Разве не бросается в глаза, что эти факты буквально из кожи вон лезут, лишь бы поскорее, понахальнее проинформировать граждан, прежде о них, может быть, никогда и не слыхавших? Упустит ли зоркий ум из виду, что эти факты свидетельствуют о формировании тенденции? Вот чрезвычайно любопытное понятие, и как в нем много глубокого, положительно помогающего постижению мира. Я занят главным образом собой, но оттого оно интересно для меня вдвойне, поскольку, отражая нечто в солидарных действиях человечества и являясь вместе с тем уже едва ли не самостоятельной силой, способно настоятельно отвлекать меня от себя, даже когда я менее всего настроен отвлекаться.

Разумеется, обнаружить и осмыслить тенденцию крайне сложно, а заговорить о ней вслух словно бы и жутко, для наших жителей, живущих своими огородами, историей своего хозяйства, питания и заслуженного отдыха, эпизодами своей маленькой борьбы за существование, это вовсе дело фантастическое, невозможное.

В случаях, когда оно все же делается, нельзя не различить сильное субъективное начало, той, может быть, скрытой гениальности, которая и помогла определенному субъекту помимо случайного, стихийного, наносного высмотреть в потоке событий признаки тенденции.

В этом отношении выделяется судьба нашей недюжинной поэтессы Гундосовой, удивительной женщины, которая стала первой и, пожалуй, единственной, кто у нас вник в понятие — не уверен, что сознательно, — и, завозившись в его довольно тесных рамках, подал голос. Гундосова заговорила о скверной тенденции, проглядывающей в темных пластах нашей здешней истории, плетущей в них свою страшную интригу. Если так можно выразиться, мол, еще вопрос, обладает ли тенденция свойствами, позволяющими ей что-либо плести.

Но мы слишком мало знаем о ней, нас не стоит одергивать и требовать, чтобы мы подбирали выражения. Что же до Гундосовой, то она заговорила в условиях, не очень-то ей благоприятствовавших, и к тому же было бы смешно утверждать, будто она поднялась до обобщений, совершенно необходимых, когда хочешь привлечь внимание к своему открытию. Ее гениальность в поэзии не помогла ей стать гением неких общественных наук, пророком социологии, философии истории и тому подобного, хотя и ее поэтическая одаренность это ведь тоже еще глубоко спорный вопрос, который в ближайшее время вряд ли найдет свое последнее решение.

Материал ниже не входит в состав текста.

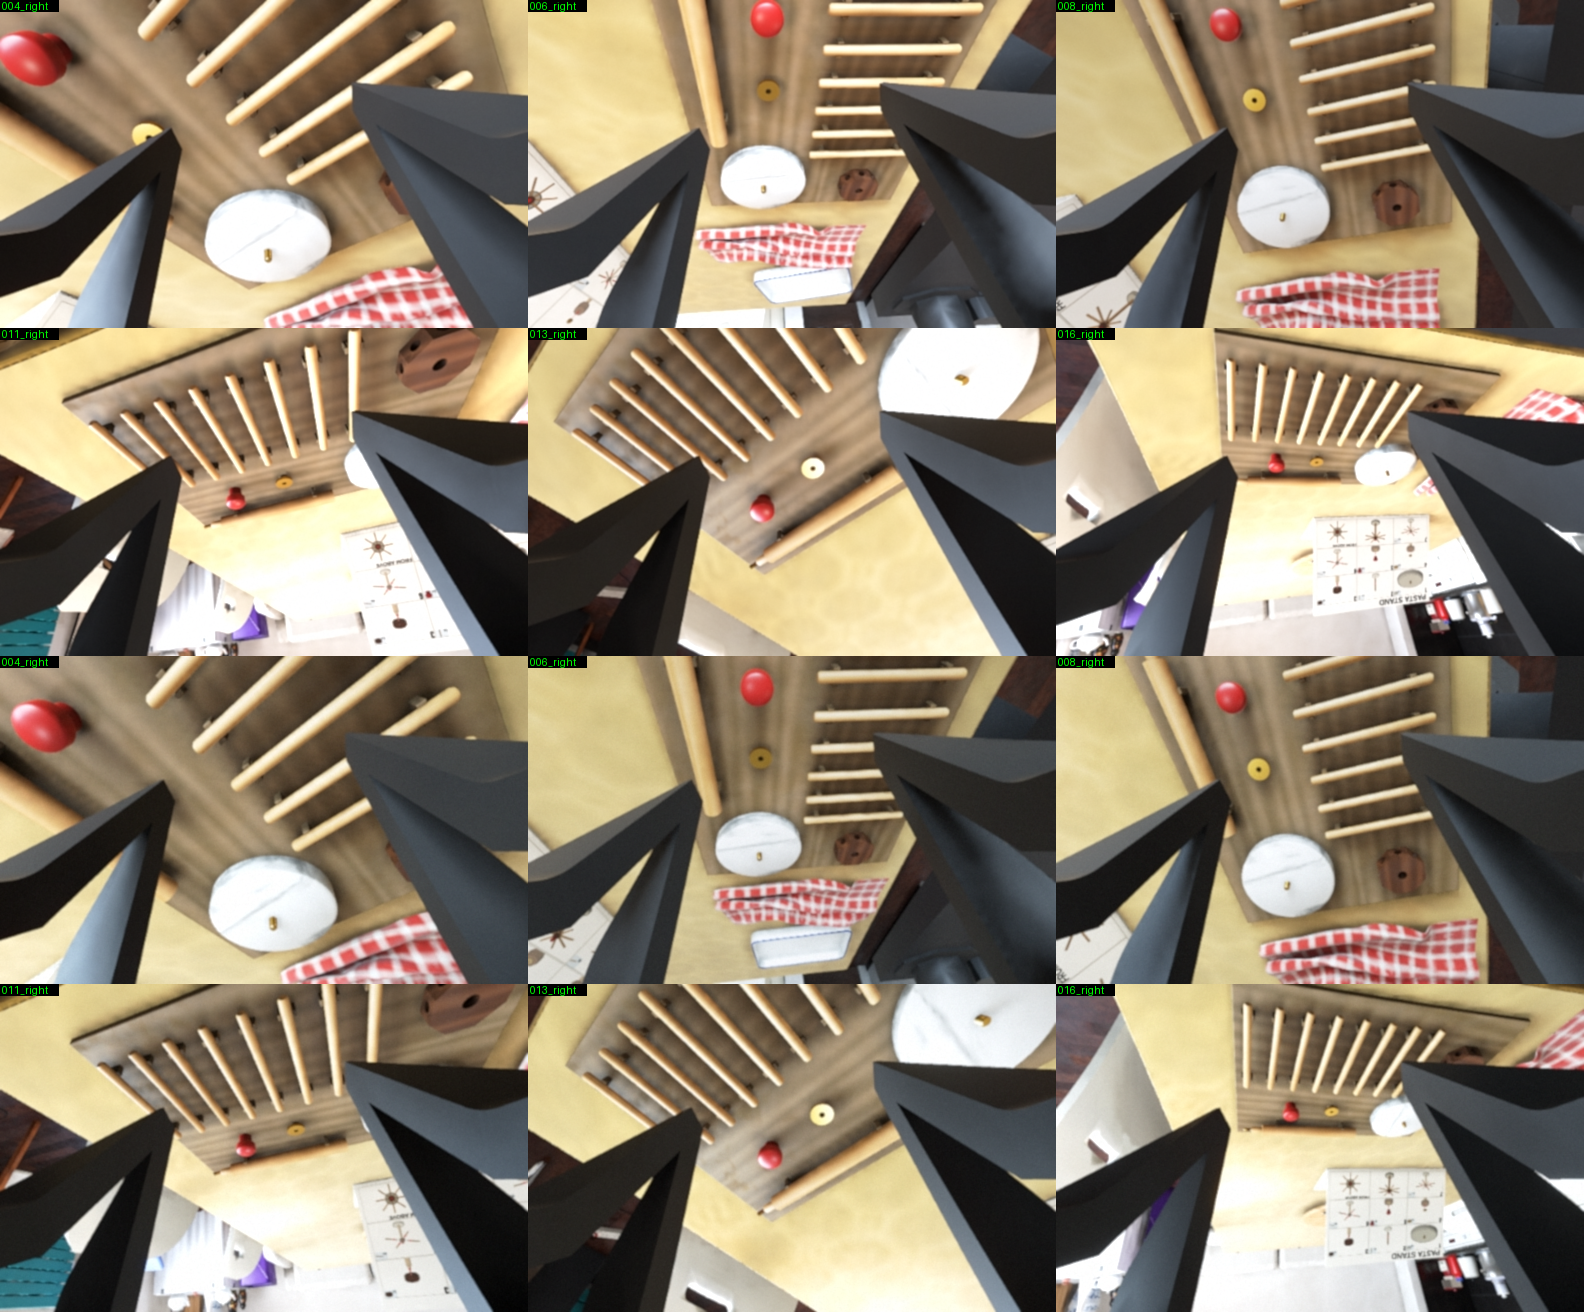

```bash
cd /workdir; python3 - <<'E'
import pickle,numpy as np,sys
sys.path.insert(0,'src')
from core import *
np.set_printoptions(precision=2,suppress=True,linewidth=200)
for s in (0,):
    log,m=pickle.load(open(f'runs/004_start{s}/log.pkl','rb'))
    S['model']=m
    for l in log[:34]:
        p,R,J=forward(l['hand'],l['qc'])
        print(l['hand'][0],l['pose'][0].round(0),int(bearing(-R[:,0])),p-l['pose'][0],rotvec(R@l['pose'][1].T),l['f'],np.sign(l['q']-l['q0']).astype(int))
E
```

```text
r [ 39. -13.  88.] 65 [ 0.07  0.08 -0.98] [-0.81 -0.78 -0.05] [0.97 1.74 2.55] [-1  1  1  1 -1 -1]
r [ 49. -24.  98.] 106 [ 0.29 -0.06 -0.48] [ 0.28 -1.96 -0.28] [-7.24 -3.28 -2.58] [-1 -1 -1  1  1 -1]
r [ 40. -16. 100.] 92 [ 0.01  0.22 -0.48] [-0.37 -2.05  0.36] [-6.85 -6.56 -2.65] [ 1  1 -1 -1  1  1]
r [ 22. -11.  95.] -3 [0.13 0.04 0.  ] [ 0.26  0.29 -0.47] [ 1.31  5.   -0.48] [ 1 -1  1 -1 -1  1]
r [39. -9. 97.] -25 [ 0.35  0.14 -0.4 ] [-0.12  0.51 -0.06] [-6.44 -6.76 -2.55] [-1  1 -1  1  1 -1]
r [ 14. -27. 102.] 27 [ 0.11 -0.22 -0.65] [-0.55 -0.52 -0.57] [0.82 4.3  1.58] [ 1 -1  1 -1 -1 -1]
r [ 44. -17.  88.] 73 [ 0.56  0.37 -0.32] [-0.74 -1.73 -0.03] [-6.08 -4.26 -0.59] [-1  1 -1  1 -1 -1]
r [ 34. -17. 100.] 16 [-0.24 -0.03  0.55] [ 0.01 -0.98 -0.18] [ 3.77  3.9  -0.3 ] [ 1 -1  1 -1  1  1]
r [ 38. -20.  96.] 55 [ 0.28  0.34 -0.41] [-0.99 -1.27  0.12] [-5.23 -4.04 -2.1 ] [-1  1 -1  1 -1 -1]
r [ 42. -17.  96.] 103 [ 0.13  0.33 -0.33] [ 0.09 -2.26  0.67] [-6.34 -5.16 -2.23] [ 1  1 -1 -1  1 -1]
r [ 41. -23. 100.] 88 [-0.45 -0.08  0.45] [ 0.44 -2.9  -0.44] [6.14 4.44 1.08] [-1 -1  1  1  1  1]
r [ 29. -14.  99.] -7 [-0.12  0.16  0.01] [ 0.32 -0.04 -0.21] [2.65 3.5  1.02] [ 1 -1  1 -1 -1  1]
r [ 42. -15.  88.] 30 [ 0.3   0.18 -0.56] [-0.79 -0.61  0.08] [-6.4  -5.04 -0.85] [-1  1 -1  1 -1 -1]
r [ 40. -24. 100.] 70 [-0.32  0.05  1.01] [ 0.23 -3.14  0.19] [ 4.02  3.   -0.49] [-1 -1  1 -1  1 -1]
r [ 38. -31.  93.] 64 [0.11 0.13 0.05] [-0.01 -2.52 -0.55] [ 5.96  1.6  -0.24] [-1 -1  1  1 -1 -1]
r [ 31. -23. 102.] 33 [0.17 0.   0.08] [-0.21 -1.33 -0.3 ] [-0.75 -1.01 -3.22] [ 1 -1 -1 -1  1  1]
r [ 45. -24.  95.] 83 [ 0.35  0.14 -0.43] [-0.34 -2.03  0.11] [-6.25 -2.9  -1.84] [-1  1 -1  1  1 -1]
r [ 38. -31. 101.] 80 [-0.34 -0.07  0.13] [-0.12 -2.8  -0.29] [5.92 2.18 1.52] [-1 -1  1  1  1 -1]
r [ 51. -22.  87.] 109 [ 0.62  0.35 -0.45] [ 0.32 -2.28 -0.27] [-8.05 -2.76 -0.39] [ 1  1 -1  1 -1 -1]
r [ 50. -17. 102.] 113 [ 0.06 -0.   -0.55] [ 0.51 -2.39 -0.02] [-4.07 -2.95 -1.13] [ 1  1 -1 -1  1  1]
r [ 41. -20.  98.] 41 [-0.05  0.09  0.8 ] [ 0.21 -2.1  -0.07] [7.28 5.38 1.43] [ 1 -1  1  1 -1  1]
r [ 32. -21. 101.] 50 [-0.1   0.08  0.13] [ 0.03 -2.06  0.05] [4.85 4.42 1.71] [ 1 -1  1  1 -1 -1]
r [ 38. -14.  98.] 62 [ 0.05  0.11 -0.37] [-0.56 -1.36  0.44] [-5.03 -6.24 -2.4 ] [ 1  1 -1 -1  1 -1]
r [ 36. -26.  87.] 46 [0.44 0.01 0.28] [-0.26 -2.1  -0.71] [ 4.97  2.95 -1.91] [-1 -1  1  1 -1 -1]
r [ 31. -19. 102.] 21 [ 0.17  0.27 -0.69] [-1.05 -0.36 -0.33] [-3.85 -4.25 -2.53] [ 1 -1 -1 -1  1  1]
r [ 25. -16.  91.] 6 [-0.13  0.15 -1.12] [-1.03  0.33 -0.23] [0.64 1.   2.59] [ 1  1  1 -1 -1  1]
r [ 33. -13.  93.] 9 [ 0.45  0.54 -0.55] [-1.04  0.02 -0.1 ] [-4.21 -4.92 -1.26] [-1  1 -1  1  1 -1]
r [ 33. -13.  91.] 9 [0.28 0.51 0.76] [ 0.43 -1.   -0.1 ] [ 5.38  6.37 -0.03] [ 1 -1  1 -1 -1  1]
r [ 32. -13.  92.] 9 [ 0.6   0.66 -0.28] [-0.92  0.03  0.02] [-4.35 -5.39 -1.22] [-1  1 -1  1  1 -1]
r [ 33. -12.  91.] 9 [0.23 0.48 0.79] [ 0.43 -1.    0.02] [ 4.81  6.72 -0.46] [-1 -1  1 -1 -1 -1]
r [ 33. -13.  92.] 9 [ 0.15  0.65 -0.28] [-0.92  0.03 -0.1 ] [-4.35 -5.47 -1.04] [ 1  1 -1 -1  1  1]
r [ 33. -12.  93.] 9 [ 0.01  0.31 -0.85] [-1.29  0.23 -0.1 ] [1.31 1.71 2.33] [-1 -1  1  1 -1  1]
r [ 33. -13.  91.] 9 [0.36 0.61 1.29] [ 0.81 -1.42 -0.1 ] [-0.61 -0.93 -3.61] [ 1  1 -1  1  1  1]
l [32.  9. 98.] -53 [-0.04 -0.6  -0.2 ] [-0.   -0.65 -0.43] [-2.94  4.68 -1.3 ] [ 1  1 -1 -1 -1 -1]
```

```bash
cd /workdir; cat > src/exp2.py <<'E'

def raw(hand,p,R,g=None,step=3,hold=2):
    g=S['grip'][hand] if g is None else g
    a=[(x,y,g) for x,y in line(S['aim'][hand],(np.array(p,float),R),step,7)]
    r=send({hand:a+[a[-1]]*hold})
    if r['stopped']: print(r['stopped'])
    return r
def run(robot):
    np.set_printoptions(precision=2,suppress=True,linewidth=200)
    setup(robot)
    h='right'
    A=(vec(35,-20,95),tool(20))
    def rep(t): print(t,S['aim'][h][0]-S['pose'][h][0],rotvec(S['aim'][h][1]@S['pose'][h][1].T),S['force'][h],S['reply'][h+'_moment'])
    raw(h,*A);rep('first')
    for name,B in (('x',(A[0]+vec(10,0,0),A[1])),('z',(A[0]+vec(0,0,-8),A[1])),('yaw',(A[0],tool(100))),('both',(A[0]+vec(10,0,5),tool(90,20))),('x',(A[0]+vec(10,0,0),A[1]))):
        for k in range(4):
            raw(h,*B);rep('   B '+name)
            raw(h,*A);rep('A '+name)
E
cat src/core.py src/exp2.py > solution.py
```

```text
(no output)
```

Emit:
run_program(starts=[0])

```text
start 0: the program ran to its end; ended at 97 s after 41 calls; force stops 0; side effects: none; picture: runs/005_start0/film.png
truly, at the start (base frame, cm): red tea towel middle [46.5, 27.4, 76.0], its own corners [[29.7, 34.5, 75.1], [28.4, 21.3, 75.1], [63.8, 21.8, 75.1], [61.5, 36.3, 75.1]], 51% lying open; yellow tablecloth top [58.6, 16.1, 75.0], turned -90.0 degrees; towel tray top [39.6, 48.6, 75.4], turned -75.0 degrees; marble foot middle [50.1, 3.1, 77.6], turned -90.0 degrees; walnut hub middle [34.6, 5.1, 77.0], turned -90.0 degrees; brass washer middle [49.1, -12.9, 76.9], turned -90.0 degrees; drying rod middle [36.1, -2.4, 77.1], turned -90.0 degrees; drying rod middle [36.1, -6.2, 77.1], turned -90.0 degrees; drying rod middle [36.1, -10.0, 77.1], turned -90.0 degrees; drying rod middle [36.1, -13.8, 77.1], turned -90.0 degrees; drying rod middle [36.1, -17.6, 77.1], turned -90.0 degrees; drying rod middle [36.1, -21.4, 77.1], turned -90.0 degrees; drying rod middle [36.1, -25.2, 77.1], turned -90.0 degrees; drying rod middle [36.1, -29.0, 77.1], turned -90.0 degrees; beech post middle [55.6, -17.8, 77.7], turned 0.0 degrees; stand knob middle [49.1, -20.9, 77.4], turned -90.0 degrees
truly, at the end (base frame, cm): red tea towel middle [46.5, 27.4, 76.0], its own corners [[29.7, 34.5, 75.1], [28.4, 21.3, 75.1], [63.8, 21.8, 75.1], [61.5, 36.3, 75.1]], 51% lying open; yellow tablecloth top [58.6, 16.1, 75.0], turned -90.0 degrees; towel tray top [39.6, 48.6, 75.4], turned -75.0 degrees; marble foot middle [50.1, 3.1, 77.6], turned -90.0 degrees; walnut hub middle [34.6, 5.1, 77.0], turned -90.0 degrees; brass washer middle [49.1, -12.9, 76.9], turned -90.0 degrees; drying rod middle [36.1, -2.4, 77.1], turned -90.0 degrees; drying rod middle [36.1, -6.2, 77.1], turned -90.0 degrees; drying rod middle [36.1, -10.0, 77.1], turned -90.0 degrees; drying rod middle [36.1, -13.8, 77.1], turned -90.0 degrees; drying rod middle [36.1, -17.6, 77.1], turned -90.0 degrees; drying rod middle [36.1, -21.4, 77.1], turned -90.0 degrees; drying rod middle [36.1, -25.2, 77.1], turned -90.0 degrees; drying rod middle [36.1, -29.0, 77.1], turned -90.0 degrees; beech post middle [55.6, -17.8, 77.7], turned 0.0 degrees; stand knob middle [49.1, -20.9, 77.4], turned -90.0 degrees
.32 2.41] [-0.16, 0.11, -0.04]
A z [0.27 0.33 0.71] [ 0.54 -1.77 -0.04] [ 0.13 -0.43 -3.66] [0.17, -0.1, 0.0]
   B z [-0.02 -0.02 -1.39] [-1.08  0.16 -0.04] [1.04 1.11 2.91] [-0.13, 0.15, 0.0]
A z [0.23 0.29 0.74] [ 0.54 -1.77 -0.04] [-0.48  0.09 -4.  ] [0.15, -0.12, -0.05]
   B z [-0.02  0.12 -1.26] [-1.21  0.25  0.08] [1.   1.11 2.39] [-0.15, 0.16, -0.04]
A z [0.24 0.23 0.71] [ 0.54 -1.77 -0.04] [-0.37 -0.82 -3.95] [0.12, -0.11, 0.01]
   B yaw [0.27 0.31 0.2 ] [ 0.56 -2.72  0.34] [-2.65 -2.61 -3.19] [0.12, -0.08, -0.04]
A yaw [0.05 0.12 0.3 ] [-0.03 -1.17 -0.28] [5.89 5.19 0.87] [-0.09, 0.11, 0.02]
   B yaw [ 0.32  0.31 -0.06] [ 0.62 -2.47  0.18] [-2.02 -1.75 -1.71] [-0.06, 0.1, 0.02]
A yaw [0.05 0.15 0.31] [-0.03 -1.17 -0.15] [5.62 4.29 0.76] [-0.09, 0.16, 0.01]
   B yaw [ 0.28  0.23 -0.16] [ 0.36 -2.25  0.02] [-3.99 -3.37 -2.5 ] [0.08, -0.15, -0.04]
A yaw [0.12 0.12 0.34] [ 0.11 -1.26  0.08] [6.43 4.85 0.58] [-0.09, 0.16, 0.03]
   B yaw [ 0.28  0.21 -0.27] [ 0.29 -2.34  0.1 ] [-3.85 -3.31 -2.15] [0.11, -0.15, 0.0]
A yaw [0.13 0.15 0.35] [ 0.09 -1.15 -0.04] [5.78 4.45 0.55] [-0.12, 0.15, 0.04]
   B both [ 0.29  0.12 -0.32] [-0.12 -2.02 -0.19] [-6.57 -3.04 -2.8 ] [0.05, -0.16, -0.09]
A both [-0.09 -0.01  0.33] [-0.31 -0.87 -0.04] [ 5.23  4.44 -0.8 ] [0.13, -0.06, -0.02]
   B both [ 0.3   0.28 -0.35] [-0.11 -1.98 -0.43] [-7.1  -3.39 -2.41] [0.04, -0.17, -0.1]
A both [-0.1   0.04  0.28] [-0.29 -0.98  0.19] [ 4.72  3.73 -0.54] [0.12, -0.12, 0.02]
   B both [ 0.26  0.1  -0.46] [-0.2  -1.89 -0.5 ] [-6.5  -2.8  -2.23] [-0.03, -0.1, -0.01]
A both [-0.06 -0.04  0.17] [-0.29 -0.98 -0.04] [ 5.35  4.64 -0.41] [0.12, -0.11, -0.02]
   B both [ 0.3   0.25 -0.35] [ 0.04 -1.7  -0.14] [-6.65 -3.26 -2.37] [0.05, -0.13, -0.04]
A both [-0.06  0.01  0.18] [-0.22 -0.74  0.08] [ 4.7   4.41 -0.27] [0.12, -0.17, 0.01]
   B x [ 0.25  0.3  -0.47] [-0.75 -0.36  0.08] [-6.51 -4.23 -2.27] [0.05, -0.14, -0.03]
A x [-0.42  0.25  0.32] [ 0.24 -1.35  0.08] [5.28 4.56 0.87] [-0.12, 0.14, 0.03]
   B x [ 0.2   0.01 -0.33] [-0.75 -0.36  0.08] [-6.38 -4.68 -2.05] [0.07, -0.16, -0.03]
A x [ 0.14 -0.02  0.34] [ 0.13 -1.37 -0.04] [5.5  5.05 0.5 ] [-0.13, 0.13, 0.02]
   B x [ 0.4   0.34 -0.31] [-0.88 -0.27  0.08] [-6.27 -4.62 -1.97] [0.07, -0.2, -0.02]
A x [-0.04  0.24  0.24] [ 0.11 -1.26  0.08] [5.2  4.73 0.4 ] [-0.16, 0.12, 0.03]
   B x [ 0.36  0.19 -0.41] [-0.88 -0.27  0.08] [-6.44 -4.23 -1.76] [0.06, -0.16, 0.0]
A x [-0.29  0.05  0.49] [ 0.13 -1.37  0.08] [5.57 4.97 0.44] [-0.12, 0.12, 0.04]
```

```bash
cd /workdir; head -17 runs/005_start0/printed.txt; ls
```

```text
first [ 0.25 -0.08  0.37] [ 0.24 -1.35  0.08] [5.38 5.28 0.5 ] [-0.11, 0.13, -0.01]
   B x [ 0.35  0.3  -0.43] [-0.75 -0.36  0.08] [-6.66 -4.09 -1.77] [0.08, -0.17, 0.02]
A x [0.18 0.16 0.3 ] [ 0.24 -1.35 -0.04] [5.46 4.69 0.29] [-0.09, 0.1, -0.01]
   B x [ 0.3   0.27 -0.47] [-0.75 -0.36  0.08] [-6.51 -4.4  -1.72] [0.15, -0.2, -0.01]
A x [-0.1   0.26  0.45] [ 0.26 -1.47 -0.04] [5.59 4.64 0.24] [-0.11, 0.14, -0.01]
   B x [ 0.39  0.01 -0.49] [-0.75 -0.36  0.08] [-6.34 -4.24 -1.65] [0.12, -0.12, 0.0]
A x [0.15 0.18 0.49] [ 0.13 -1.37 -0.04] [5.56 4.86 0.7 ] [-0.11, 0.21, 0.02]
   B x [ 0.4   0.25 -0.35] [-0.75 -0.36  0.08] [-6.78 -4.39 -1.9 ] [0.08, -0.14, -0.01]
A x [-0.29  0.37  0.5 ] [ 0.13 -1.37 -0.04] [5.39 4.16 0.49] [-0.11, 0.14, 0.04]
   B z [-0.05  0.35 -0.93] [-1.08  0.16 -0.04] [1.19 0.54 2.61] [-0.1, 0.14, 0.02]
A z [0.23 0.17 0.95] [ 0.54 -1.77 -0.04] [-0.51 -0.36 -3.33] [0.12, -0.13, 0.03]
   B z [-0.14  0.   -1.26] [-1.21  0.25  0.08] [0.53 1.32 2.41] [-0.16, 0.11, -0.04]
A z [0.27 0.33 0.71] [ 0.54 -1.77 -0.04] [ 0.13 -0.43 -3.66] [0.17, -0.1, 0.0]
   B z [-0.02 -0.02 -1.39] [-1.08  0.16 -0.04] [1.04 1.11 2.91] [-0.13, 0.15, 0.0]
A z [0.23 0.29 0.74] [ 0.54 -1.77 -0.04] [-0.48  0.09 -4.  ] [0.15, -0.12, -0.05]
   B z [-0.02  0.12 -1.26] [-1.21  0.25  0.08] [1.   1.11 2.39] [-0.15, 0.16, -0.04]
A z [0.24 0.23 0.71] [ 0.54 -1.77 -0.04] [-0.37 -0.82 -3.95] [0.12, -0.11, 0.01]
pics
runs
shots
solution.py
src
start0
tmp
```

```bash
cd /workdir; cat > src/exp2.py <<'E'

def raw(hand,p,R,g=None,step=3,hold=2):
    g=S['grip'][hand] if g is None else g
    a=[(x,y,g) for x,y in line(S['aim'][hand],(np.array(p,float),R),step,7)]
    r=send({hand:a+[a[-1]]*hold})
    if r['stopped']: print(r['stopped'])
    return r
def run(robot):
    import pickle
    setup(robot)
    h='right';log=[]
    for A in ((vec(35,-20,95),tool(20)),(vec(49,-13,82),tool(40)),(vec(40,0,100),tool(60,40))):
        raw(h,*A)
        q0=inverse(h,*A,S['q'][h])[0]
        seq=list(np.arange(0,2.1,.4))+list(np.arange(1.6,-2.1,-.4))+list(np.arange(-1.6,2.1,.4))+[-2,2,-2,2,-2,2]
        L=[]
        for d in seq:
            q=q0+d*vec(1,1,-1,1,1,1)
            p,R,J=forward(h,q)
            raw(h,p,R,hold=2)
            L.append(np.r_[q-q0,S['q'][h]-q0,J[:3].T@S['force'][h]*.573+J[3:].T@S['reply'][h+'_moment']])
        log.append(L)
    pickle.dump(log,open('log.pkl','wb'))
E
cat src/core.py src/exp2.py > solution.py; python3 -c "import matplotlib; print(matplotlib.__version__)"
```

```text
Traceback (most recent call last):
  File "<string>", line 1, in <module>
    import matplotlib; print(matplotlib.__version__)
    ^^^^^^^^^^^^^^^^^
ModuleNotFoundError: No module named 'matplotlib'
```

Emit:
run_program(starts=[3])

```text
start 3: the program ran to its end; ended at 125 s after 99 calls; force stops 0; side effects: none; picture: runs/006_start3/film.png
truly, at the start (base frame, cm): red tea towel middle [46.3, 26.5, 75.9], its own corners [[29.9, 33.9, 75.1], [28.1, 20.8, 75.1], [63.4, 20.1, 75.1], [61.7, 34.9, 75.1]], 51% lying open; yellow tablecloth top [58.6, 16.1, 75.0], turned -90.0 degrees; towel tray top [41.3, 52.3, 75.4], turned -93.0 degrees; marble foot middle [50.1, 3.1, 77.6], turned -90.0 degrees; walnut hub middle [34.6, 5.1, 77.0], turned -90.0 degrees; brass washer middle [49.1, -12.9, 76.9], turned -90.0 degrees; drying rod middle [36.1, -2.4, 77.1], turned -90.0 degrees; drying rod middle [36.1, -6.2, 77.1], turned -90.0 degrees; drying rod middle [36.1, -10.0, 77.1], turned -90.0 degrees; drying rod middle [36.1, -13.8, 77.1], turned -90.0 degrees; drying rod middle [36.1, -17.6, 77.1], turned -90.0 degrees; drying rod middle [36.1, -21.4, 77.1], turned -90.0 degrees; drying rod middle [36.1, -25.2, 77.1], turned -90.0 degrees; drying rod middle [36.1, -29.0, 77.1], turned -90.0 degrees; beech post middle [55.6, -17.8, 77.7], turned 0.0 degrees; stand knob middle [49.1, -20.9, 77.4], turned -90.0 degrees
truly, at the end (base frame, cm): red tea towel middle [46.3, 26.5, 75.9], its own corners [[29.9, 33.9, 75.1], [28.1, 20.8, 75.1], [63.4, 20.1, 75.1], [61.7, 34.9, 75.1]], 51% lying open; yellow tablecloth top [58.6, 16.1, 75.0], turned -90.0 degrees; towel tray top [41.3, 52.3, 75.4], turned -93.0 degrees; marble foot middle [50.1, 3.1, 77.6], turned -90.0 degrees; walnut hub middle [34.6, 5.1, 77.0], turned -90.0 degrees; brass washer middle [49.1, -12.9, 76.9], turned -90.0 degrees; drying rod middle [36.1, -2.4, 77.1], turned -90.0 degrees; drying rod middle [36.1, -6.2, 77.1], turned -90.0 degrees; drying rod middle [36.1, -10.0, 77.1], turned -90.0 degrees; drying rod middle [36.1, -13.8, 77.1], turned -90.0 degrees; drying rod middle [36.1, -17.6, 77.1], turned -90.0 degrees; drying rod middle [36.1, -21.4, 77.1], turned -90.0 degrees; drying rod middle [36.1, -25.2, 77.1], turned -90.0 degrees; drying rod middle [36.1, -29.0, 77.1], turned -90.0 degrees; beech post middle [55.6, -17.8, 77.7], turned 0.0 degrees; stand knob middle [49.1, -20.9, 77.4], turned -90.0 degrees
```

О Гундосовой я вообще-то буду еще говорить, и пока о ней хватит, в настоящую минуту более уместен эпизод из прошлого моей жены, из того периода, когда рушились ее благородные задумки и затеи. Я все ближе и ближе подхожу к этому эпизоду, практически уже выжимаю из памяти и прочих доступных мне источников все возможное и невозможное, чтобы достойно его осветить; но ценны и сопутствующие размышления, чем может быть интересно человеку вроде меня прошлое как таковое.

В прошлом, ограниченном началом лета, конкретнее — двумя событиями, обрисованными мной в качестве фактов, в этом прошлом я уверен, оно мое, и я от него не отказываюсь, какова бы ни была моя роль в.

Но Магна… В ее прошлом я плаваю как в незнакомой и не очень-то располагающей меня к жизнедеятельности среде, что касается и эпизода, о котором я как раз собираюсь рассказать. Поверьте, он вполне правдоподобен, в нем нет ничего, что могло бы внушить сомнения в его достоверности. Но это одна сторона медали, а с другой он сомнителен, кажется навеянным слухами, собранным по кусочкам из разных домыслов, таящим в своей маленькой тьме чье-то острое желание все извратить, опошлить, всему придать вульгарный характер.

Он прост, но по впечатлению, произведенному на мою жену, он уподобляется взрыву, — и вот он уже почти что та самая трагедия, которая и опрокинула ее, выпотрошила, которая сделала призрачным ее существование, а это, согласитесь, уже слишком и наводит на разного рода подозрения.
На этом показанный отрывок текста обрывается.